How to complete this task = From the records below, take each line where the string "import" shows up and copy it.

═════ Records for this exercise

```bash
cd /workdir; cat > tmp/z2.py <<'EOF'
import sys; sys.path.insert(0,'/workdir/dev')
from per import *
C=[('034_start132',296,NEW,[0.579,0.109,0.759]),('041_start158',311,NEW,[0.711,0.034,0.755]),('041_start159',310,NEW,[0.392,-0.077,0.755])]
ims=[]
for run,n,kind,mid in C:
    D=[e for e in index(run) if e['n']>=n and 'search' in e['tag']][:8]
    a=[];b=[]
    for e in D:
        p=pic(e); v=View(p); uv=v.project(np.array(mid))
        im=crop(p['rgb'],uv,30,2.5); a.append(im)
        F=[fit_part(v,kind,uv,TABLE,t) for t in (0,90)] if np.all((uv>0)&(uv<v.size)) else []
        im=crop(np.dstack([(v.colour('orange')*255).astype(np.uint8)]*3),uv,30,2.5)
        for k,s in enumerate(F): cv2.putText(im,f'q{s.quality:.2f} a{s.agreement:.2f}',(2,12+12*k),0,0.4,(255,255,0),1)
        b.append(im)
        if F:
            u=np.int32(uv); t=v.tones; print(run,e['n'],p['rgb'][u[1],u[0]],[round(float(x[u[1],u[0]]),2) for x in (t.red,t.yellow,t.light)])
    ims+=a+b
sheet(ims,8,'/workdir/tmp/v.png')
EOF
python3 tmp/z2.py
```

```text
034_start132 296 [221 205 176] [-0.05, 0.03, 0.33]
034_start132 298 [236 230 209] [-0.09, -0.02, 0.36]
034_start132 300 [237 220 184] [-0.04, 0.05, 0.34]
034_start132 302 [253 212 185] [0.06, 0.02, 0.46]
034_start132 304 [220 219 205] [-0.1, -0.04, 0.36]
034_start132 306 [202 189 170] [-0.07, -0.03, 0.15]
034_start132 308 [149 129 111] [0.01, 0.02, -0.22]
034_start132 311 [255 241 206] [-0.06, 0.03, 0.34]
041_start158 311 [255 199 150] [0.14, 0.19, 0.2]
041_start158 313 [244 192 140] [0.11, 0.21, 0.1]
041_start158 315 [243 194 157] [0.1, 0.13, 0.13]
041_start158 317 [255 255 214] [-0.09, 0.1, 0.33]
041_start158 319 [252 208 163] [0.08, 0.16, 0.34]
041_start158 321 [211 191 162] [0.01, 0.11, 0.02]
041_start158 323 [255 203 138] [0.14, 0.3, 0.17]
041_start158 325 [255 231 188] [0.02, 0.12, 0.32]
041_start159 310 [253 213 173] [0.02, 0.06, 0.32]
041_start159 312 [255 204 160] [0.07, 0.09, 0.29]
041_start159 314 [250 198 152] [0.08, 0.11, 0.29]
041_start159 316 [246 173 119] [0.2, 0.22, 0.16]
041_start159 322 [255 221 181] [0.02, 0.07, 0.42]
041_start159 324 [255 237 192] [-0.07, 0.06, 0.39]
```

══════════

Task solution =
import sys; sys.path.insert(0,'/workdir/dev')
from per import *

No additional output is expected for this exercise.